A surly group of police officers raided the Rainbow Lounge in Fort Worth, Texas, on the anniversary of the Stonewall Riots, leaving one bar patron hospitalized with a fractured skull...
Tammy Nash writes on the Dallas Voice: Kristy Morgan, sister of Chad Gibson, just called me to give an update on her brother. Chad is the man who was hospitalized after being thrown to the floor by police during a raid last night on the Rainbow Lounge in Fort Worth... a second CAT scan performed this afternoon showed that the bleeding in his brain had increased. "We won’t know anything more until tomorrow when they do more tests,” she said. Kristy said Chad has awake today, but that he has no memory of the incident in the bar and that his memory of events today have been spotty. She said he remembers her being there, but that he doesn’t remember talking to the doctor this morning, and he doesn’t remember visits by some of his friends during the day. Fort Worth City Councilman Joel Burns has issued the following statement: "I am calling for an immediate and thorough investigation of the actions of the City of Fort Worth Police and Texas Alcoholic Beverage Commission in relation to the incident at the Rainbow Lounge earlier this morning, June 28, 2009. It is unfortunate that this incident occurred in Fort Worth and even more so to have occurred on the 40th anniversary of the Stonewall protests... I am working together with our Mayor, Police Chief, the City of Fort Worth Human Relations Commission, and our State Legislative colleagues to get a complete and accurate accounting of what occurred... Every Fort Worth citizen deserves to have questions around this incident answered and I am working aggressively toward that end."

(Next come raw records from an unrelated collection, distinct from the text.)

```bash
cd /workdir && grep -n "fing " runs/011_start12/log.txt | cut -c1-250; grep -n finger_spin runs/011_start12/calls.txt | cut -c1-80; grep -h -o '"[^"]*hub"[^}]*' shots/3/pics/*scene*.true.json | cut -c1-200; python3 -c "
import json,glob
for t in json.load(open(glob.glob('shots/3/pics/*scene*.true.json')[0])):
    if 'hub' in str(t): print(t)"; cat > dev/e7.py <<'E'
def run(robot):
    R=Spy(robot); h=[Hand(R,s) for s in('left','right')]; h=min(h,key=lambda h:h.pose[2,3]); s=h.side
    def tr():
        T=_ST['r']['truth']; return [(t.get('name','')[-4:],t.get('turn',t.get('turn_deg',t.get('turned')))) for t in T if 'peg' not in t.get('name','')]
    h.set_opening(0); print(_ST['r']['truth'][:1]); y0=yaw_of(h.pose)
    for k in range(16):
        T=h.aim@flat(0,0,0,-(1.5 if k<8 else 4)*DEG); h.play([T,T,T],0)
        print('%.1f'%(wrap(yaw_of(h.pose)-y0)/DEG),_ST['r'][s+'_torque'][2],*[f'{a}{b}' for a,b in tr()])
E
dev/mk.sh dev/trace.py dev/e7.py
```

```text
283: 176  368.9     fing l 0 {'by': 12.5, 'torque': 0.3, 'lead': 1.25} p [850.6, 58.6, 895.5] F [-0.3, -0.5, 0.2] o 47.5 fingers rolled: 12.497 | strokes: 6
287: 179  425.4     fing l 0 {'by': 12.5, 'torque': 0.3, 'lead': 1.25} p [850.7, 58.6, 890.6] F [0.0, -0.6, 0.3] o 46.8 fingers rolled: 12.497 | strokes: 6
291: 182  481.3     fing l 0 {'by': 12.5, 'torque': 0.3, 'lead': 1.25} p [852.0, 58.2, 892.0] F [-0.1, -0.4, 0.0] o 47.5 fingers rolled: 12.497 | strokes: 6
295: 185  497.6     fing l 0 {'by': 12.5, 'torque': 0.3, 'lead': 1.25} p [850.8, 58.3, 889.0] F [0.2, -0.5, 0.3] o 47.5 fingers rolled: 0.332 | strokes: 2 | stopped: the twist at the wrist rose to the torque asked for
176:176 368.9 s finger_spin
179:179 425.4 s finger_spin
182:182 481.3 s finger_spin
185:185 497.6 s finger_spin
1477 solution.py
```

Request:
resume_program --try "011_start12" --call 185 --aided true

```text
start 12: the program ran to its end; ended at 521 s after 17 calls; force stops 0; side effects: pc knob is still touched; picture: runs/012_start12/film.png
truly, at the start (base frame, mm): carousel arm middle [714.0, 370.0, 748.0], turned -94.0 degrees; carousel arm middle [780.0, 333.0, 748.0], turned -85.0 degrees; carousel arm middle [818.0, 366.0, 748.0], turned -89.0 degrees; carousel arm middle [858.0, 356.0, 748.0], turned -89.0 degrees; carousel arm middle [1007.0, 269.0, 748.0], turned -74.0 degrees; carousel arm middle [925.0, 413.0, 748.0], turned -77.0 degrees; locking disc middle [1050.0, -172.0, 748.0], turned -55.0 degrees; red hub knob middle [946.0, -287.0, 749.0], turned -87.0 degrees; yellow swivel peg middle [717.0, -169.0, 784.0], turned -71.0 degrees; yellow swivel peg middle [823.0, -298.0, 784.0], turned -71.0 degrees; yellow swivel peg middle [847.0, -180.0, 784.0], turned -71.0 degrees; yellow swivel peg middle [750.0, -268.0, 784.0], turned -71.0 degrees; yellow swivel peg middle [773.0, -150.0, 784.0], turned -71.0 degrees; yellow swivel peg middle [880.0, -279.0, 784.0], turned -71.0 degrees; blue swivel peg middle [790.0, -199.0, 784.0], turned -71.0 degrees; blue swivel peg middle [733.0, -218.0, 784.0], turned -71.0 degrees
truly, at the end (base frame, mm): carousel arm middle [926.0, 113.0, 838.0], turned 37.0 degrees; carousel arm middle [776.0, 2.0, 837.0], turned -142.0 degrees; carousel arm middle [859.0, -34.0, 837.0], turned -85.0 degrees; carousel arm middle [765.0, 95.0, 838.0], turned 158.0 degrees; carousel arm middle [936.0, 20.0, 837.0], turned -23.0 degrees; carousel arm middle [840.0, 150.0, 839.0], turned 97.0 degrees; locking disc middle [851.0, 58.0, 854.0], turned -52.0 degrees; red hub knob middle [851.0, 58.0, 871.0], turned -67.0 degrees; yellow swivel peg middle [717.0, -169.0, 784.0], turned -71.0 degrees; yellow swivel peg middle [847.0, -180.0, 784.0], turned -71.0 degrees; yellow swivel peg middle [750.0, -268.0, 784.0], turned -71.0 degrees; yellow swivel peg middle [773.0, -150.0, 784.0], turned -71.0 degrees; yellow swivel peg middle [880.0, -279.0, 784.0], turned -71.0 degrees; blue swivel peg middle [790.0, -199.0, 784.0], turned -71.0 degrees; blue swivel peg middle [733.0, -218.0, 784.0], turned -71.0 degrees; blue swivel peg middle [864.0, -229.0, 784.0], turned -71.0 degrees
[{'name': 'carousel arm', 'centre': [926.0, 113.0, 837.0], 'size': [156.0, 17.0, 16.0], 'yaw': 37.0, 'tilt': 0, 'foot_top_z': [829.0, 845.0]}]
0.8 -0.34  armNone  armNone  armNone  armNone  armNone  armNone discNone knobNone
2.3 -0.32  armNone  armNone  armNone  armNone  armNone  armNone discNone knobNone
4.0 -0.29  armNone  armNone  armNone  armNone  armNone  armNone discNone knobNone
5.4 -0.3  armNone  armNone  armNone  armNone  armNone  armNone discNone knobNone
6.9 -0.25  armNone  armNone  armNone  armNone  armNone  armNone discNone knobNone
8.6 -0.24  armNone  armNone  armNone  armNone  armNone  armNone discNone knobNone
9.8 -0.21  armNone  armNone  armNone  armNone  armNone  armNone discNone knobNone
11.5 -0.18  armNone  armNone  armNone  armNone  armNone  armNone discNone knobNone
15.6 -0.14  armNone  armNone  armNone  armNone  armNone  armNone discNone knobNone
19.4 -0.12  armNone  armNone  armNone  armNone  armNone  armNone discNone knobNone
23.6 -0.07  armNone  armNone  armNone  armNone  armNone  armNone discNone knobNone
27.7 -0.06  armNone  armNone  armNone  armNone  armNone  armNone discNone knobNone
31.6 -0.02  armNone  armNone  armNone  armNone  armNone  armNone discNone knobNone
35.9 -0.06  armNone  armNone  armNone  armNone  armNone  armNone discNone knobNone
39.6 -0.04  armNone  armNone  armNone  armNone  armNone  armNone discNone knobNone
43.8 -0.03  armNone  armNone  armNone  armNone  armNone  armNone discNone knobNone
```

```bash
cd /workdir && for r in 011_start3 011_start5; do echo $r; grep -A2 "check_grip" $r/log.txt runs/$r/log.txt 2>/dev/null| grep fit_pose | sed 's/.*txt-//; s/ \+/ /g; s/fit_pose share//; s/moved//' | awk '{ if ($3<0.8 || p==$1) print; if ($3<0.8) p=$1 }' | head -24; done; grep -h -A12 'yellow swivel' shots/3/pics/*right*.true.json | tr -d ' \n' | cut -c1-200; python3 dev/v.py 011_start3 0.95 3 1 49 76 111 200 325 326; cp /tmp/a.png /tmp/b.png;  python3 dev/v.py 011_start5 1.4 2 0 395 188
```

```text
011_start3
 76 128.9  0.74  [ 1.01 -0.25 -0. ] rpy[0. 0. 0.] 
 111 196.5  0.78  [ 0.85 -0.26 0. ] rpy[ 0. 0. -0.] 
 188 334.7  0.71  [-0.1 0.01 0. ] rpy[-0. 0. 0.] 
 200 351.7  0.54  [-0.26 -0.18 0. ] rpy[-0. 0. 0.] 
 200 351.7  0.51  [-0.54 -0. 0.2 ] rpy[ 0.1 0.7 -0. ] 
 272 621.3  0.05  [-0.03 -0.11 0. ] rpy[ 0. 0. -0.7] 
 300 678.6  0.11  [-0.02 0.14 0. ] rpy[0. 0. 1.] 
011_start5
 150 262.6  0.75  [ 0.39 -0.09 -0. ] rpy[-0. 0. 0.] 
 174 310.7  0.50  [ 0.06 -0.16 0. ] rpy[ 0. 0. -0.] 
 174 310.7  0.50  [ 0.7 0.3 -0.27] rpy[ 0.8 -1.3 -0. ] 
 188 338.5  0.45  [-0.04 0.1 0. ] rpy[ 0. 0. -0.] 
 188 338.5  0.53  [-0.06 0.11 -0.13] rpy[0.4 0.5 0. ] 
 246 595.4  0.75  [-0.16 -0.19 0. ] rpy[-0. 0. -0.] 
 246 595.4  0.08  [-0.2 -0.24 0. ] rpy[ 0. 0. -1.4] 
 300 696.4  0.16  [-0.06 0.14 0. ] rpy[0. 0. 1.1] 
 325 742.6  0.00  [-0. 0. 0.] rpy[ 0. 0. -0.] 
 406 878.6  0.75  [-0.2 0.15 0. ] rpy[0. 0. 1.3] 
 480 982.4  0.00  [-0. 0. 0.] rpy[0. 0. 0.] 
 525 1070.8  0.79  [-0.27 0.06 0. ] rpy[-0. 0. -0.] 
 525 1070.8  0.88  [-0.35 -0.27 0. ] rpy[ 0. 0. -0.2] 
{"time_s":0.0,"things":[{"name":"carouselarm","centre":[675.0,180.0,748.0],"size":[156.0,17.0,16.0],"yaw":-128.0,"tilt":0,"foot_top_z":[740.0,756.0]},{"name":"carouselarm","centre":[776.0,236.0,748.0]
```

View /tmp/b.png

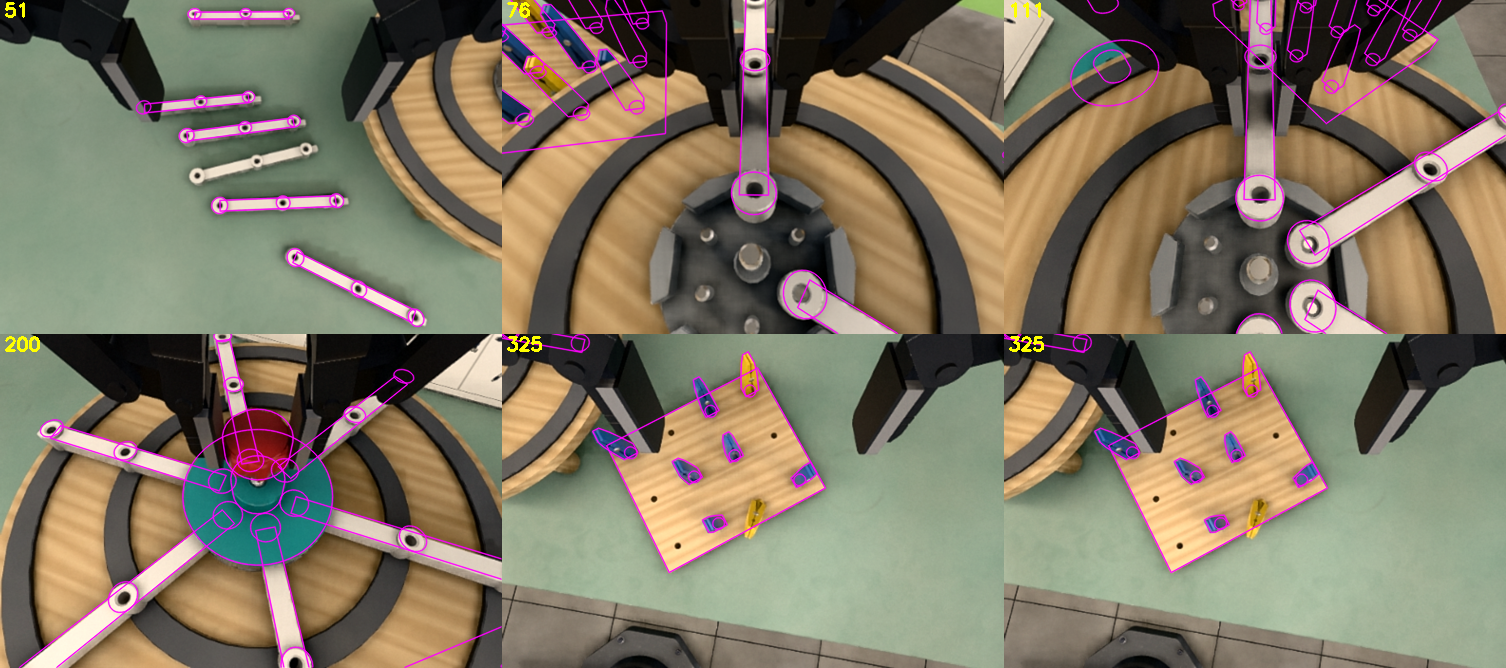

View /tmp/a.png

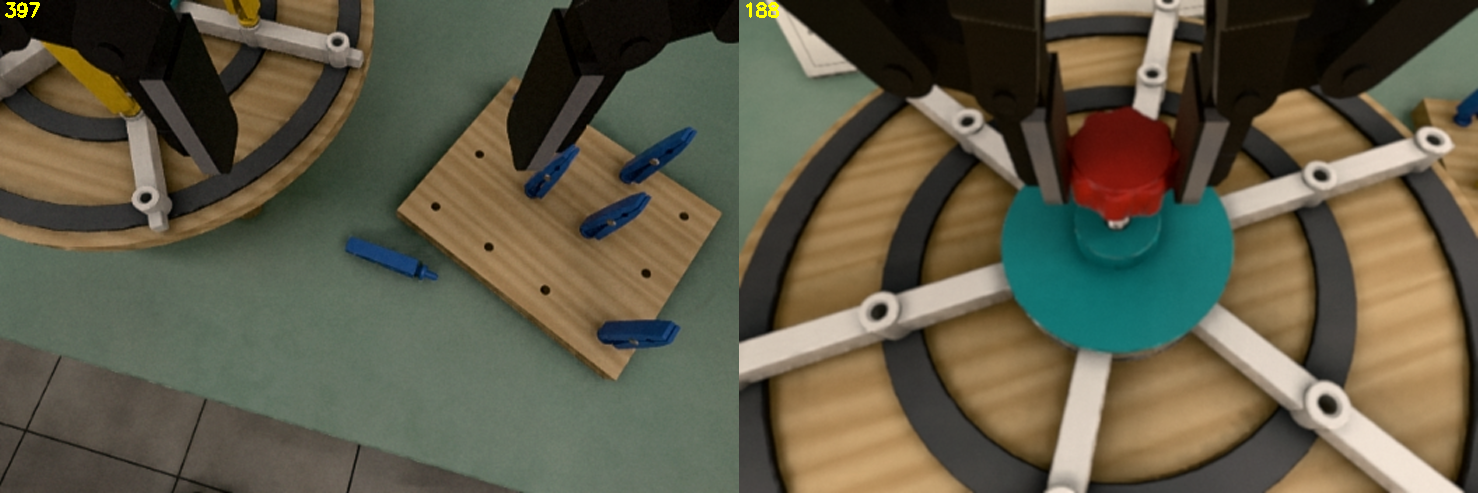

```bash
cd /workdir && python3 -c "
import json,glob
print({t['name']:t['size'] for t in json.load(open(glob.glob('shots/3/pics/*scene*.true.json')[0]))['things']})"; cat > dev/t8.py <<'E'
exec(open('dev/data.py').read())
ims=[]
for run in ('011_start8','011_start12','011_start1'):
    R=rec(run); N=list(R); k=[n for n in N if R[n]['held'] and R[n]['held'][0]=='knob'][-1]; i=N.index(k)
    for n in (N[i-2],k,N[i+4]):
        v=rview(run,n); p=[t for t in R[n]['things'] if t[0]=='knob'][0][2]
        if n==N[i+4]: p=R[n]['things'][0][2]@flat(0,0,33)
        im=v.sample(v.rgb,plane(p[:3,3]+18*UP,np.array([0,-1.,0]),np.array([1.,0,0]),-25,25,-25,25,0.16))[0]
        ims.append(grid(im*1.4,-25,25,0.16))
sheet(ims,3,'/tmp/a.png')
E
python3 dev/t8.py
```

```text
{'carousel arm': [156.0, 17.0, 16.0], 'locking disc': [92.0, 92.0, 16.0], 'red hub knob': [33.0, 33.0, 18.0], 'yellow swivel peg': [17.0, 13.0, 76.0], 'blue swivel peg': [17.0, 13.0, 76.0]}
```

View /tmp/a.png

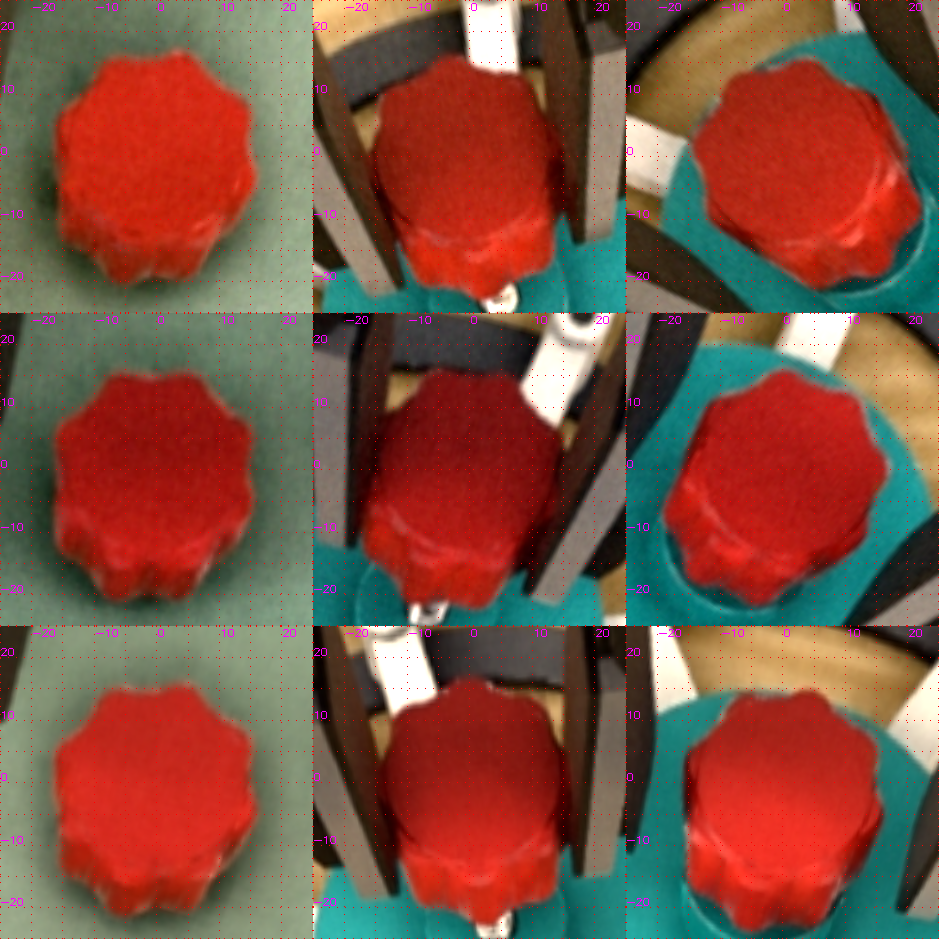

I'm old enough to remember when the HPD routinely raided gay establishments in Houston. I was hauled off to jail during one of these raids and my partner and I were present when several others went down. This harassment was not uncommon even two decades years ago. Raids usually happened when a bar owner couldn't afford to grease the palms of cops patrolling the area, or wouldn't hire an off-duty officer for "protection." It was always the same. HPD accompanied by TABC goons swept into a club, supposedly looking for liquor violations. They made a big show of examining the club's permit to sell alcohol. If they couldn't find any infractions, they started arresting people at random - usually for public intoxication. They would make clubgoers stand against a wall, and one of the cops would walk down the line and point: "You" and "you" and "you" and "you." And then it was off to the slammer. (Yes, the cops were rough, and often there were injuries.) Thing is, many of the patrons they took to jail were sober. But the police knew that gays would likely pay their fines and keep quiet.
In Texas, homobigots are more common than cattle. But something like this happening in 2009, at this particular time of the year, just smells. It smells like vengeance against the gay community over recent advances in LGBT equality. (Updates, after the jump...)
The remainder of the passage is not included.